Boris Dralyuk

Emmanuel Carrère: a poet and psychopath doing his best to further destabilise Ukraine

In a review of Limonov by Emmanuel Carrère, a one-time poet, now full-blown psychopath, emerges as one of the most controversial characters of contemporary Russia

issue 22 November 2014

If Eduard Limonov, the subject of Emmanuel Carrère’s utterly engrossing biographical ‘novel’, hadn’t invented himself, Carrère would have had to invent him. This is not to say that Limonov, one of the most colourful and controversial characters to have emerged on the Russian literary and political landscapes in the last half century, is a liar.
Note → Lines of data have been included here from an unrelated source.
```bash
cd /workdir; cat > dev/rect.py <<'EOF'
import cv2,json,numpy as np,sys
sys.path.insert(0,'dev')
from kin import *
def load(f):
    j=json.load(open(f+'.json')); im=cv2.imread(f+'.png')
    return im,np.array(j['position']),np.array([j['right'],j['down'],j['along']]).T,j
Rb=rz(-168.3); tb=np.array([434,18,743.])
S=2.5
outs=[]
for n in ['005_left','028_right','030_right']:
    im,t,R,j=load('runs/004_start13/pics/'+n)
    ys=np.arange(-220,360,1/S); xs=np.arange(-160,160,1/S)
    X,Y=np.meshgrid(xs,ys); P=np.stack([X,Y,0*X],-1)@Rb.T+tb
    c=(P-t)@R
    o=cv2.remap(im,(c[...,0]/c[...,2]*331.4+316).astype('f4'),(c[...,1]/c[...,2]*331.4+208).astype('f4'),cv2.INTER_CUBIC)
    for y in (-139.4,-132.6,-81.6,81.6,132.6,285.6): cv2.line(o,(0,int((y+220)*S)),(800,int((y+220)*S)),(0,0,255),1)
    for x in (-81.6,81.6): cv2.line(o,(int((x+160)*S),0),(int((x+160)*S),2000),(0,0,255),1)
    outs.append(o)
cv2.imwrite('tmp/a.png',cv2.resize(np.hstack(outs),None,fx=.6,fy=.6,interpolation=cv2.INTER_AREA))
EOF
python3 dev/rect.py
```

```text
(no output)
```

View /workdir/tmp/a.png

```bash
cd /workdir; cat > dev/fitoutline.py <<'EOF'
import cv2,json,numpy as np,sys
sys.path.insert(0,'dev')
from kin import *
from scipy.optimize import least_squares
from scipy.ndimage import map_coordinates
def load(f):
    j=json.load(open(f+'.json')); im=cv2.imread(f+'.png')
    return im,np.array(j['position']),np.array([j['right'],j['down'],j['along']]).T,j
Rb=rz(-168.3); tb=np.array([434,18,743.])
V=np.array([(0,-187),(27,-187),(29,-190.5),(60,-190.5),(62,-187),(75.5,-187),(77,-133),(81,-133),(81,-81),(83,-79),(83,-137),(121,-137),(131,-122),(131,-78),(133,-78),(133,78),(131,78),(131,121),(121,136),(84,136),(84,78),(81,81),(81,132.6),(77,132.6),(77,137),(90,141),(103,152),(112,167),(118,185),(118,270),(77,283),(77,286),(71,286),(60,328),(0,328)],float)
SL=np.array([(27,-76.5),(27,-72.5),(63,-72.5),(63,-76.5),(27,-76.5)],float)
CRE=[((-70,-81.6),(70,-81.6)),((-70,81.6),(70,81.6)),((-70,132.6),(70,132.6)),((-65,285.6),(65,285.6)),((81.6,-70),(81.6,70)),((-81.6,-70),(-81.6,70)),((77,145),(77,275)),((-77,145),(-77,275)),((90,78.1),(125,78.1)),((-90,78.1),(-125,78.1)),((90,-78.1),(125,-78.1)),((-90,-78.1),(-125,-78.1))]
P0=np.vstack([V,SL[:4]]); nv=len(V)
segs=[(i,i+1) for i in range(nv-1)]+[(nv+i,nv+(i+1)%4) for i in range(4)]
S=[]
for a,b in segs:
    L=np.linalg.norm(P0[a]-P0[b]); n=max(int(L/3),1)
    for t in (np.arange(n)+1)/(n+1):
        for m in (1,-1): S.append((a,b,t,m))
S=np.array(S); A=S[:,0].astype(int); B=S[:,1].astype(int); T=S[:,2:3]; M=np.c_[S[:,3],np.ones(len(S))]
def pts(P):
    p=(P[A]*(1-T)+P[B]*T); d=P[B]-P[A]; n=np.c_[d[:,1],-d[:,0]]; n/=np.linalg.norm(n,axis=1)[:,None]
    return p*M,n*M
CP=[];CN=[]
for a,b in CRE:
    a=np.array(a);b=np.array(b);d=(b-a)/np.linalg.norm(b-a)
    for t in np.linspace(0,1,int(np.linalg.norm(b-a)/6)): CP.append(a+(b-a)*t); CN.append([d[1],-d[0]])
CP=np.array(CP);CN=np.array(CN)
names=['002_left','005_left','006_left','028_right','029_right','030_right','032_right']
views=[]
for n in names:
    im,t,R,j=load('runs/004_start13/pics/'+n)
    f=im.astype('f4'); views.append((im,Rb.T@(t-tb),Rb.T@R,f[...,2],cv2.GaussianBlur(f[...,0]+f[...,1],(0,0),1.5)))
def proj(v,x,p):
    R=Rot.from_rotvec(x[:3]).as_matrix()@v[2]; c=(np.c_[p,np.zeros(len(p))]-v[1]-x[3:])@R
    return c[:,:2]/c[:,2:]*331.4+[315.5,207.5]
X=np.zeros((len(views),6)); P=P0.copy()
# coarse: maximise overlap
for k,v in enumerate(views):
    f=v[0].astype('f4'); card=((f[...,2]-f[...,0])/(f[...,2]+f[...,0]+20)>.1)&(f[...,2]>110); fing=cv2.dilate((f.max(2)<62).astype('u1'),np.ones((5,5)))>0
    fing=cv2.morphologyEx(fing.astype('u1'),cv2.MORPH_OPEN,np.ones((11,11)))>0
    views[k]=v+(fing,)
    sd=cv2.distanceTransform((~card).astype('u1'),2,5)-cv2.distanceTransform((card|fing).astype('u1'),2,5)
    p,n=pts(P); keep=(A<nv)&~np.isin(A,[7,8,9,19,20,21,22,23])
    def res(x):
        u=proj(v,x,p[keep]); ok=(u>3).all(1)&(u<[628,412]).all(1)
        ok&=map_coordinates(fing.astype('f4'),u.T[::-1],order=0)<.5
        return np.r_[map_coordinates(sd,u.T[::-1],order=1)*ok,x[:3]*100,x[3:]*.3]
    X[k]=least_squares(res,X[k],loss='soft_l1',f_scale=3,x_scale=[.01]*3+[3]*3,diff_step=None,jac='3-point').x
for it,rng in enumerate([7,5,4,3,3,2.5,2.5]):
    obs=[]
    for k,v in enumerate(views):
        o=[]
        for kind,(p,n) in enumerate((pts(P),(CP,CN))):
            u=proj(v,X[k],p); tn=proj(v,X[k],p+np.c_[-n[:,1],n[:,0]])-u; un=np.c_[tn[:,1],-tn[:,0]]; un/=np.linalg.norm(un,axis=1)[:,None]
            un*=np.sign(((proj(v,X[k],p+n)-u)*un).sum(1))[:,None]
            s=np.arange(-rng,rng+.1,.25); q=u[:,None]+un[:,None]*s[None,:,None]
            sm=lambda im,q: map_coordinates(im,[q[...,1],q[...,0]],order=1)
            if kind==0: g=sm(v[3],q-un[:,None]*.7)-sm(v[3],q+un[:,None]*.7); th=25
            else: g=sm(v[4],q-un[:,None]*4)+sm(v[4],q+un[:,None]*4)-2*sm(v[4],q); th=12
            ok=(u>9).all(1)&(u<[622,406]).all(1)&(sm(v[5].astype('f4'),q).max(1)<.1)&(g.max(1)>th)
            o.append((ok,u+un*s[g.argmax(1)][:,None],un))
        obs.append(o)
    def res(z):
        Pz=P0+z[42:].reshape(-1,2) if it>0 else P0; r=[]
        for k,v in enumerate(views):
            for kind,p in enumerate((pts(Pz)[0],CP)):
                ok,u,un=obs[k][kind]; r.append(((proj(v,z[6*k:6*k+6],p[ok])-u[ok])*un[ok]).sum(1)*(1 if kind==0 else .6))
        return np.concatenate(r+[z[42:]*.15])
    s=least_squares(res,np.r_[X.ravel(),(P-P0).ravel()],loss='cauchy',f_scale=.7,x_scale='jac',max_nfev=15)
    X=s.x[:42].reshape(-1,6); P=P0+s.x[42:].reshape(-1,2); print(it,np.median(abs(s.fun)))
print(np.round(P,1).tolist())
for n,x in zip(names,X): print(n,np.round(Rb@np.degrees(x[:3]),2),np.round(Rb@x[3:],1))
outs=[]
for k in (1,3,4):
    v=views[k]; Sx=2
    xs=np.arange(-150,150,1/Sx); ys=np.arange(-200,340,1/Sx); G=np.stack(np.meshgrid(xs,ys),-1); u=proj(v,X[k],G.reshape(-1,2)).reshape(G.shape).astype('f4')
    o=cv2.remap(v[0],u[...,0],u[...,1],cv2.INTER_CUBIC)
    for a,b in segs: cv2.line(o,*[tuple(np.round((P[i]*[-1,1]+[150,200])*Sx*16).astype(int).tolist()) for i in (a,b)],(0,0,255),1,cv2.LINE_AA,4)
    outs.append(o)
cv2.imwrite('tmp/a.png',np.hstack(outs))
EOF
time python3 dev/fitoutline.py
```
Quite the contrary. At any given moment — be he an adolescent hoodlum in the industrial Ukrainian city of Kharkiv in the 1950s and 1960s, a promising poet in Moscow in the relatively peaceful but stultifying Brezhnev years, a resentful down-and-out-émigré memoirist in punk-era New York, a mercenary with the Serbs at Sarajevo in the ugliest moments of the Yugoslav wars, or the leader of a pseudo-fascist political party of ‘National Bolsheviks’, hell-bent on restoring Russia’s former glory and willing to serve a stint in prison to prove his resolve — Limonov is fiercely committed to his role, inhabiting it completely.

But it is very much a role, and one he had selected before he had a name for it, when he was still a young scrapper named Eduard Savenko, son of a middling KGB colonel, deciding between a life of crime and one of poetry. As Carrère reports, one of the pivotal moments in his subject’s life occurred at a salon for the underground poets and artists of Kharkiv, hosted by Limonov’s soon-to-be common-law wife, Anna Rubinstein:

One night, the little group assembled at Anna’s place to play at renaming themselves. Eduard Savenko [becomes] Ed Limonov, a tribute to his bellicose humour, because limon means ‘lemon’, and limonka is slang for a kind of hand grenade. While the others will drop those pseudonyms, he’ll keep his. Even his name he wants to owe to no one but himself.

From that point on, Limonov was to be Savenko’s nom de plume and nom de guerre; there was no looking back.